Per Horacio Pagani questa avventura è iniziata con mezzi quasi inesistenti. Fino al 1998 ha finanziato il progetto della Zonda C12 esclusivamente da solo, conscio che nessuno avrebbe creduto a un’impresa come del genere se lui stesso ne avesse dubitato. L’intenzione era quella di creare un’automobile talmente coinvolgente sul piano emotivo che un cliente l’avrebbe acquistata senza nemmeno pensarci.
Doveva avere tratti sensuali. Horacio pensò di combinare sinuosità di una donna formosa con la linea aggressiva di un cacciabombardiere, l’espressione di velocità, tecnologia, esasperazione e ingegneria per eccellenza, prendendo come ispirazione stilistica le vetture di LeMans di fine anni 80 inzio anni 90. La scelta del propulsore fu un atto dovuto. Fangio voleva che fosse Mercedes e Pagani ne era ben contento; che fosse un V12 quel motore a dodici cilindri che rappresenta la storia dell’automobilismo italiano.

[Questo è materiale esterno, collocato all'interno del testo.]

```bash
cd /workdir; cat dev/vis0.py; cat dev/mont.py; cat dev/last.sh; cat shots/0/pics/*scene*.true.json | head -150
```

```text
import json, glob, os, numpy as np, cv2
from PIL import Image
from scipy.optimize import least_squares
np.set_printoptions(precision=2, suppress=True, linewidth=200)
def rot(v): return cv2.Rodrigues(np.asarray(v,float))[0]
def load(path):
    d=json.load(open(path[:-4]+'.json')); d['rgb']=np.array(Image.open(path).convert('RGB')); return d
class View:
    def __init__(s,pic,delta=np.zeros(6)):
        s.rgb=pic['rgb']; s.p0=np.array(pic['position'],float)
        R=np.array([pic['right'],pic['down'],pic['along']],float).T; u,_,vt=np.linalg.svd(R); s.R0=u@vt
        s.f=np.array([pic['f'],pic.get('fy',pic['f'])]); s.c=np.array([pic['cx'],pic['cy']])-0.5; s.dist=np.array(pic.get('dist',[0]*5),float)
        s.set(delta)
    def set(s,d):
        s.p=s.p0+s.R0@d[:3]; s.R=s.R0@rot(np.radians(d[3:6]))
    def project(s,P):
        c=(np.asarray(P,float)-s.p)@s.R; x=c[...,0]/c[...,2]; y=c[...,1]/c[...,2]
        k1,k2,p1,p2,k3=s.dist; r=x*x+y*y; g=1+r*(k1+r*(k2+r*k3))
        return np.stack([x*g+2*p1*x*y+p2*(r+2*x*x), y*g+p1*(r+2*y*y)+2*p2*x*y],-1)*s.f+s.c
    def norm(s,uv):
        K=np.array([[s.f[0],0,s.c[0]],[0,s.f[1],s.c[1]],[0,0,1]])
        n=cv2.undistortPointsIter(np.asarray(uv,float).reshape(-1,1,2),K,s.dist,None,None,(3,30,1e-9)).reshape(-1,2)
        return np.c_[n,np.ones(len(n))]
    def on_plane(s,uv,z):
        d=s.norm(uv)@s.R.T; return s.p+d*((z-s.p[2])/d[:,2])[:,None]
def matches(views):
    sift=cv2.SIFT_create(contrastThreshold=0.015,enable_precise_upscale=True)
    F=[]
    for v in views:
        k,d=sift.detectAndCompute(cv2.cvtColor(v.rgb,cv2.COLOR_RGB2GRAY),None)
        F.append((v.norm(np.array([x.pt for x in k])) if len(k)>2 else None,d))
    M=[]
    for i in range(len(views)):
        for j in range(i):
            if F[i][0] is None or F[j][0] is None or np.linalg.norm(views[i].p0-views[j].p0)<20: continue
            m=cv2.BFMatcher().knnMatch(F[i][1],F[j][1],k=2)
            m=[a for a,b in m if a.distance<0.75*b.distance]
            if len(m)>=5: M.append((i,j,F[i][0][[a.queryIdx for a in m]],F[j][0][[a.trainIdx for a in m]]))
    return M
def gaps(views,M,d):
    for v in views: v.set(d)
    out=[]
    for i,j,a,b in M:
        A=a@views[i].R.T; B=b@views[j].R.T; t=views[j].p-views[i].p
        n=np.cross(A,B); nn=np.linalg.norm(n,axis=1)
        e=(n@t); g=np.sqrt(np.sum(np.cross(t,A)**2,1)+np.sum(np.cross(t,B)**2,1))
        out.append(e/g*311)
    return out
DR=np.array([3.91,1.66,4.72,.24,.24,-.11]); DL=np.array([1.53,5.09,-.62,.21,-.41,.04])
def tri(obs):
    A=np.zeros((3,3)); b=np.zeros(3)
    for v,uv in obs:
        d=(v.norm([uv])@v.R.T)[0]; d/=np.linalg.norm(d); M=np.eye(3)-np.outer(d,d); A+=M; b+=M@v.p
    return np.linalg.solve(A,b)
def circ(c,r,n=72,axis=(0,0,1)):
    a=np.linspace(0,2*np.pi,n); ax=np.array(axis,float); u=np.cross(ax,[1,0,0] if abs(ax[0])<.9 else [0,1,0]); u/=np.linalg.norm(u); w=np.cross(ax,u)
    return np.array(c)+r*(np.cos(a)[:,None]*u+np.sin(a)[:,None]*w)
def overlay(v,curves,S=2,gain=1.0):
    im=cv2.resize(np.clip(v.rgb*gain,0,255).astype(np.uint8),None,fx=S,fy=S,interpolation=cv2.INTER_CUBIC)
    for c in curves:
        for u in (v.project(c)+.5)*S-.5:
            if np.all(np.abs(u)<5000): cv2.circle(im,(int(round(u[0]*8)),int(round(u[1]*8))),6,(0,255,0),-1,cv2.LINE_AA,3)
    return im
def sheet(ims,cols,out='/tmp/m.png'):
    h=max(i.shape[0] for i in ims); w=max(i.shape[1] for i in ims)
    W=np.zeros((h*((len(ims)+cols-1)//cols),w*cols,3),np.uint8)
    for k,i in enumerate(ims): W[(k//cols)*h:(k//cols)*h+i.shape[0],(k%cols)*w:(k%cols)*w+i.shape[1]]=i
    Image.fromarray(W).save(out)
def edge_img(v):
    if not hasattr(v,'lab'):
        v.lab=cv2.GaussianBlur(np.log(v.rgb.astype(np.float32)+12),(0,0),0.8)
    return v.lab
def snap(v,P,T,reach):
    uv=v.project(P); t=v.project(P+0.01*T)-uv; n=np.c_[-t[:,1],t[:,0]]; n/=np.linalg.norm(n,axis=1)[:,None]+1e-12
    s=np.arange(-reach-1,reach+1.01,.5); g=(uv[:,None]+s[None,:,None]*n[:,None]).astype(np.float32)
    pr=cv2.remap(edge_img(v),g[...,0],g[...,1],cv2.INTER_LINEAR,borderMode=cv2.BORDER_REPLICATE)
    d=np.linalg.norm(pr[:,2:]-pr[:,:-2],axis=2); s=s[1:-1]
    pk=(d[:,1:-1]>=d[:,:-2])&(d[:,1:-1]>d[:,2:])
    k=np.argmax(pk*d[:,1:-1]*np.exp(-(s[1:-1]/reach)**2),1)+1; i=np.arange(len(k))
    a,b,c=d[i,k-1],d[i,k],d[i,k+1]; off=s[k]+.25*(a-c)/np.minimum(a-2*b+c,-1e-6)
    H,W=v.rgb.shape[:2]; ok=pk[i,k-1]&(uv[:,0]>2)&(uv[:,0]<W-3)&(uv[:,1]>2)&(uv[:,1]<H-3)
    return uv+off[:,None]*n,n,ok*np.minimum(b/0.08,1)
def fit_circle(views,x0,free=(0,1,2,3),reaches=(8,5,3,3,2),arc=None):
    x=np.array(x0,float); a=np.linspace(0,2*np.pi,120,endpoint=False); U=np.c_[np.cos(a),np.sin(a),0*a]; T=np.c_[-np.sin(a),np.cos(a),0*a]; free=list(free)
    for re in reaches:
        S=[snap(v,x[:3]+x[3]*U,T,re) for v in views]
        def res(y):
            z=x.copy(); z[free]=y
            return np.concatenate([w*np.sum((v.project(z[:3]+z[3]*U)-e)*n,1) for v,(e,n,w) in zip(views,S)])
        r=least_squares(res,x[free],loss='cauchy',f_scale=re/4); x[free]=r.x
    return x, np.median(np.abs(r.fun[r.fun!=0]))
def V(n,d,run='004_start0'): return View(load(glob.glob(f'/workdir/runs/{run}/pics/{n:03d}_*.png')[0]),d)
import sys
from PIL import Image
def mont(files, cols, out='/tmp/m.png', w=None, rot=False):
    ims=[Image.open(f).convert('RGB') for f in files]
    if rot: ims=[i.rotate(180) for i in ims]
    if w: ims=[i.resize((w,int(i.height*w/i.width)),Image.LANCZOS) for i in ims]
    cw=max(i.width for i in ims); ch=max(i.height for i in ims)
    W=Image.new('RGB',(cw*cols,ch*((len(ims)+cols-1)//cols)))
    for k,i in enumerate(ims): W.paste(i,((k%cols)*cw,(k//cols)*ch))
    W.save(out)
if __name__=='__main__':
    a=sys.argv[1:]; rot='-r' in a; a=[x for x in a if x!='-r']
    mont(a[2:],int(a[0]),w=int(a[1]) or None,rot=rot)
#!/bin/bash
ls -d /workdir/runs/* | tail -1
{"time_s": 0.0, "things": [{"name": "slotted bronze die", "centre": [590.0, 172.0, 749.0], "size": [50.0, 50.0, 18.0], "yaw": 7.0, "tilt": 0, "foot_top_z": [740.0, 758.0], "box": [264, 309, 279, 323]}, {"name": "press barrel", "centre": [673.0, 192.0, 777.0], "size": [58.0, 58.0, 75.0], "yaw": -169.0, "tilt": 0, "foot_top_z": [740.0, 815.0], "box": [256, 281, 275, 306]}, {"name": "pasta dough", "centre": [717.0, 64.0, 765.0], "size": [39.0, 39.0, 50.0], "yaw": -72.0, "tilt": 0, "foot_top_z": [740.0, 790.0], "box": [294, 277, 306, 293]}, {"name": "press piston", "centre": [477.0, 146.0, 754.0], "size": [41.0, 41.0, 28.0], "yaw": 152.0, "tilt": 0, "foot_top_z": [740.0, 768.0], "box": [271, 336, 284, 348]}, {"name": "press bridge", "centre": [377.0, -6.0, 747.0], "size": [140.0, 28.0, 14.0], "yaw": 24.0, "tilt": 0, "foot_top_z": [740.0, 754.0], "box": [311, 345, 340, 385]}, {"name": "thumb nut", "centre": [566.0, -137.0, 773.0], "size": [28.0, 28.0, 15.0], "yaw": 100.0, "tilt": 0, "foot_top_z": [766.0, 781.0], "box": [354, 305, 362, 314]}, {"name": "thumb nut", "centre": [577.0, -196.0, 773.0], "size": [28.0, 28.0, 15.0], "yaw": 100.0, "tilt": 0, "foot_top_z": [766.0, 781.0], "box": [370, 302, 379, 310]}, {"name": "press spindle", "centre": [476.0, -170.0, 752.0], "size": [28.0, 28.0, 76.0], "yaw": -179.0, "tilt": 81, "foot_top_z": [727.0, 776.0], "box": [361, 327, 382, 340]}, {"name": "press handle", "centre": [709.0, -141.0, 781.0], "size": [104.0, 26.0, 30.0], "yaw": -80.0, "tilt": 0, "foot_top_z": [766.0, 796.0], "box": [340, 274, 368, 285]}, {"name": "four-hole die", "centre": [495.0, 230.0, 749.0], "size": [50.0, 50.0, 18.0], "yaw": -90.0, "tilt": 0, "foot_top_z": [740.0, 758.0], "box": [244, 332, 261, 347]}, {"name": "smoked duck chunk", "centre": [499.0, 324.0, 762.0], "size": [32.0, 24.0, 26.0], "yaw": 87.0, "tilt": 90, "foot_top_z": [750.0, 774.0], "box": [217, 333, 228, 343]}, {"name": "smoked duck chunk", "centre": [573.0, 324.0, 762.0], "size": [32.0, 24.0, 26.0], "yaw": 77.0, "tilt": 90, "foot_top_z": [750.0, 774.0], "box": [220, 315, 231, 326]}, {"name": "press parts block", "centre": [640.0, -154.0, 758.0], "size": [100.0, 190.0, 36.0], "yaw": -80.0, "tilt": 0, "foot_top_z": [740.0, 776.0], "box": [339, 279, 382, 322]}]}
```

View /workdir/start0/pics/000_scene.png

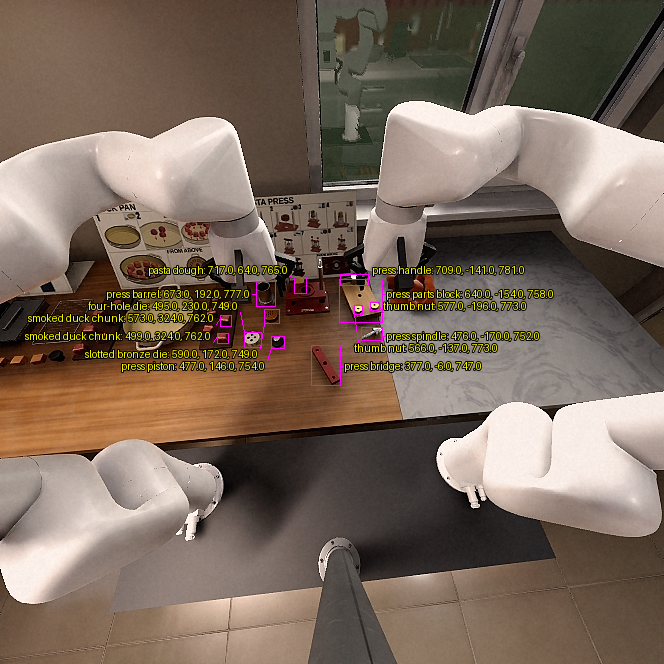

Il carbonio è un materiale straordinario, che da grezzo si adatta ad assumere le forme più complesse, per seguire ricercate linee estetiche, sinuose ed armoniche, ma che, dopo una lunga lavorazione si indurisce, permettendo di creare pezzi rigidi o flessibili, indeformabili o elastici, eccezionali per robustezza e leggerezza. La Zonda è stata la prima vettura stradale omologata a essere presentata con il carbonio completamente a vista, e sarà la prima, con l’avvento della Zonda Cinque, ad avere il telaio in carbotitanio, testimoniando la lungimiranza di Horacio nel credere fermamente, fin dagli anni di Lamborghini, nei materiali compositi.